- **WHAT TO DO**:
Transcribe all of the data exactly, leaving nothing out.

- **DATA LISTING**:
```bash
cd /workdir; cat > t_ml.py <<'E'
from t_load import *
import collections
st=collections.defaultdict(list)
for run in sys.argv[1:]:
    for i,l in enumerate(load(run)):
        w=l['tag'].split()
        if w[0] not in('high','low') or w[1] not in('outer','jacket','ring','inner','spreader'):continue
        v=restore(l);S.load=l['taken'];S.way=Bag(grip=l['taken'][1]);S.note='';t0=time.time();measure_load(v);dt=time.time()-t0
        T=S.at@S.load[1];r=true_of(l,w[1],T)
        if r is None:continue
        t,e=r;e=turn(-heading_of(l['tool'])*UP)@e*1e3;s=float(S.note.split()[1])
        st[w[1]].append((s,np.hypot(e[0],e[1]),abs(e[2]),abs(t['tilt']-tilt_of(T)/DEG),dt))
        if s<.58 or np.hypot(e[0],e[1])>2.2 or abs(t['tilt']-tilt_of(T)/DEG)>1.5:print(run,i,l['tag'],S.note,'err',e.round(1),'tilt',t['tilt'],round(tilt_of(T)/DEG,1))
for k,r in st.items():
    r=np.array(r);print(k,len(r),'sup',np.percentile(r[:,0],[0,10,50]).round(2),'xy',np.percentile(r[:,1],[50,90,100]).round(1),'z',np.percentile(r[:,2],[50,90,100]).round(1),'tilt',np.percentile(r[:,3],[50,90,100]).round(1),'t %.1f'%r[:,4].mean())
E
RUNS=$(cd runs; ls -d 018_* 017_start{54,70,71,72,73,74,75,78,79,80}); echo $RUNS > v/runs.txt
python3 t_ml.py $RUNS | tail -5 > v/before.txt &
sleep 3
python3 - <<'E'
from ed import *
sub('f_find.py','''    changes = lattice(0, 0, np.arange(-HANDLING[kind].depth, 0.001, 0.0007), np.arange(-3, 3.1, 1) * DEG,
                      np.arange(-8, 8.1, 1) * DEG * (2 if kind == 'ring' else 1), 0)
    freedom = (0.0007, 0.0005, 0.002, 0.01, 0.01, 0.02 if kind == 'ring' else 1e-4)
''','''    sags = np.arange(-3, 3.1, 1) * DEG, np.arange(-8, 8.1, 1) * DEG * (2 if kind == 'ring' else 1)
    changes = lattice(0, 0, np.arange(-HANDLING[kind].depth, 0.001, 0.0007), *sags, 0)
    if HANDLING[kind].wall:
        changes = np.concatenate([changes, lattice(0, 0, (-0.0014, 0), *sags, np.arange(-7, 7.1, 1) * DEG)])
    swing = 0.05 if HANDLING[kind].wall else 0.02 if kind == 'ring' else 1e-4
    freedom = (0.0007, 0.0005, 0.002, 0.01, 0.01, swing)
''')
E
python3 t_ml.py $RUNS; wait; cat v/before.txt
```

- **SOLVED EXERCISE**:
```bash
cd /workdir; cat > t_ml.py <<'E'
from t_load import *
import collections
st=collections.defaultdict(list)
for run in sys.argv[1:]:
    for i,l in enumerate(load(run)):
        w=l['tag'].split()
        if w[0] not in('high','low') or w[1] not in('outer','jacket','ring','inner','spreader'):continue
        v=restore(l);S.load=l['taken'];S.way=Bag(grip=l['taken'][1]);S.note='';t0=time.time();measure_load(v);dt=time.time()-t0
        T=S.at@S.load[1];r=true_of(l,w[1],T)
        if r is None:continue
        t,e=r;e=turn(-heading_of(l['tool'])*UP)@e*1e3;s=float(S.note.split()[1])
        st[w[1]].append((s,np.hypot(e[0],e[1]),abs(e[2]),abs(t['tilt']-tilt_of(T)/DEG),dt))
        if s<.58 or np.hypot(e[0],e[1])>2.2 or abs(t['tilt']-tilt_of(T)/DEG)>1.5:print(run,i,l['tag'],S.note,'err',e.round(1),'tilt',t['tilt'],round(tilt_of(T)/DEG,1))
for k,r in st.items():
    r=np.array(r);print(k,len(r),'sup',np.percentile(r[:,0],[0,10,50]).round(2),'xy',np.percentile(r[:,1],[50,90,100]).round(1),'z',np.percentile(r[:,2],[50,90,100]).round(1),'tilt',np.percentile(r[:,3],[50,90,100]).round(1),'t %.1f'%r[:,4].mean())
E
RUNS=$(cd runs; ls -d 018_* 017_start{54,70,71,72,73,74,75,78,79,80}); echo $RUNS > v/runs.txt
python3 t_ml.py $RUNS | tail -5 > v/before.txt &
sleep 3
python3 - <<'E'
from ed import *
sub('f_find.py','''    changes = lattice(0, 0, np.arange(-HANDLING[kind].depth, 0.001, 0.0007), np.arange(-3, 3.1, 1) * DEG,
                      np.arange(-8, 8.1, 1) * DEG * (2 if kind == 'ring' else 1), 0)
    freedom = (0.0007, 0.0005, 0.002, 0.01, 0.01, 0.02 if kind == 'ring' else 1e-4)
''','''    sags = np.arange(-3, 3.1, 1) * DEG, np.arange(-8, 8.1, 1) * DEG * (2 if kind == 'ring' else 1)
    changes = lattice(0, 0, np.arange(-HANDLING[kind].depth, 0.001, 0.0007), *sags, 0)
    if HANDLING[kind].wall:
        changes = np.concatenate([changes, lattice(0, 0, (-0.0014, 0), *sags, np.arange(-7, 7.1, 1) * DEG)])
    swing = 0.05 if HANDLING[kind].wall else 0.02 if kind == 'ring' else 1e-4
    freedom = (0.0007, 0.0005, 0.002, 0.01, 0.01, swing)
''')
E
python3 t_ml.py $RUNS; wait; cat v/before.txt
```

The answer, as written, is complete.